Redondillas

El voto por descarte

18.12.2015 | 20:59
El voto por descarte

En el recuento electoral no es aplicable la justificación dialéctica del profesor Tierno Galván, tras las elecciones constituyentes de junio de 1977, cuando dijo que los votos del PSP, que no fueron muchos, eran de mayor calidad. Este domingo cuando se abran las urnas todas las papeletas válidas sólo suman uno y al que los votantes les den, que D´Hont les aplique su reglamento.

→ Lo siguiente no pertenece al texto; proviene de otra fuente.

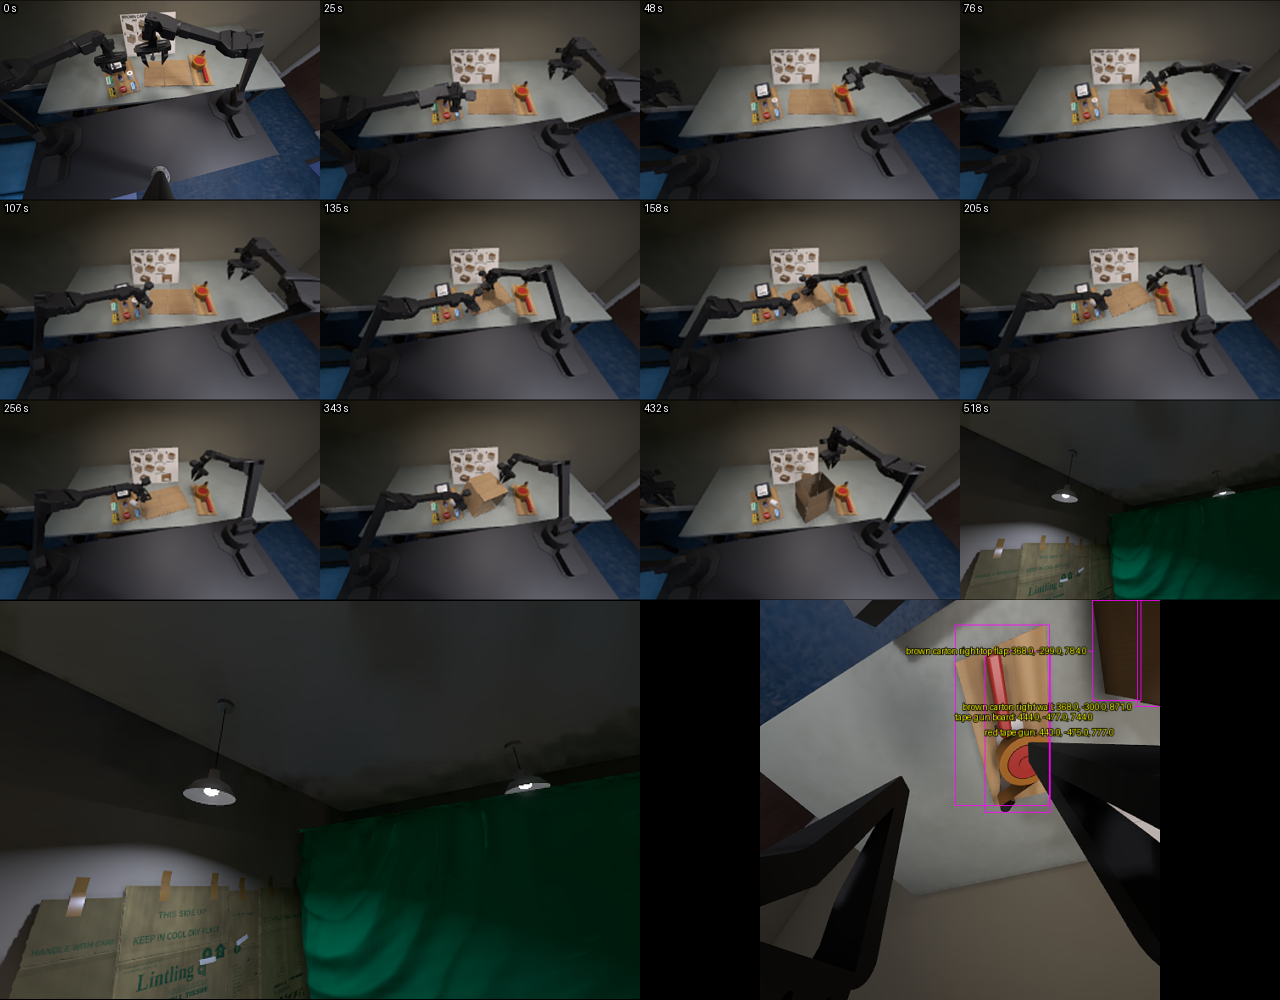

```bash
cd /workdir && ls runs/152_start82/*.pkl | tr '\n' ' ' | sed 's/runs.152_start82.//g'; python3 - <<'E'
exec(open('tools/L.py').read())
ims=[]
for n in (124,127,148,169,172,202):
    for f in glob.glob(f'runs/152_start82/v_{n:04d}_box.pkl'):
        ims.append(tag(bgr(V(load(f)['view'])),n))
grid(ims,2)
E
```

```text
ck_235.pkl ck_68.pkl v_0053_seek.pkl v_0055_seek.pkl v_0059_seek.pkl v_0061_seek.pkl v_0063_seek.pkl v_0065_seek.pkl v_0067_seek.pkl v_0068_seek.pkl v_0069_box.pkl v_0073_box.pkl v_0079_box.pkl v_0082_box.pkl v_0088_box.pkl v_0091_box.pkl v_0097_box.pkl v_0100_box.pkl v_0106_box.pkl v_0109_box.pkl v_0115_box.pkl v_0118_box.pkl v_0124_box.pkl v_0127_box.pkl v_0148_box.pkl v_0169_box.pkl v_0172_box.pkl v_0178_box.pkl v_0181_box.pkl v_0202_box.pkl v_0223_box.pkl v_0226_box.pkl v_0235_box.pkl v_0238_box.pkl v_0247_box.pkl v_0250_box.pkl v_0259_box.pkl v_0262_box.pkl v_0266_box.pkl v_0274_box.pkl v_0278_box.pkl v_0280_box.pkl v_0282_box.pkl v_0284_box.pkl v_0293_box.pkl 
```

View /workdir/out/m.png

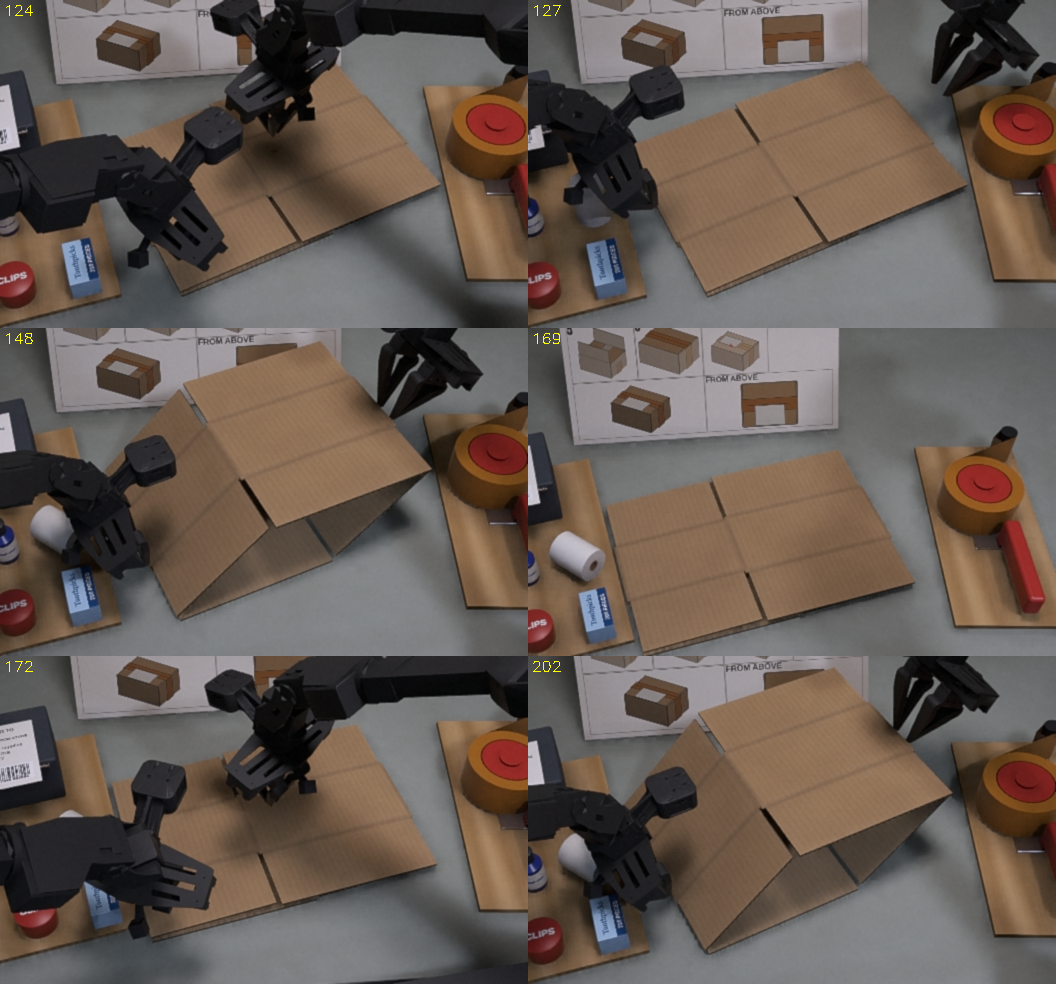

Otra cosa distinta es como introducen los ciudadanos los sobres. Un sociólogo conocido lleva años haciendo un proyecto de catálogo y está al borde de tirar la tolla porque dice que los motivos son ilimitados. El abanico podría incluir desde los más idealistas a los pragmáticos, de aquellos que lo hacen con ilusión y esperanza hasta los que acuden con los ojos cerrados y la nariz tapada. De los exhibicionistas, con la papeleta fuera del sobre, hasta los clandestinos o solitarios que lo hacen por correo o acuden a las mesas a las horas de menos presencia para intentar pasar desapercibidos. La forma más habitual es concurrir en compañía de parientes o de amigos. El sociólogo asegura que incluso se sigue manteniendo un modelo aparentemente desfasado, la familia numerosa que acude primero a la misa dominical y después va a ejercer la responsabilidad ciudadana del sufragio, y que en algunos casos el patriarca reparte a las puertas del colegio electoral los respectivos sobres: unos con los votos y otro con la ´asignación dominical´ para los hijos que, por los estudios o por culpa de la crisis, no disponen de ingresos propios.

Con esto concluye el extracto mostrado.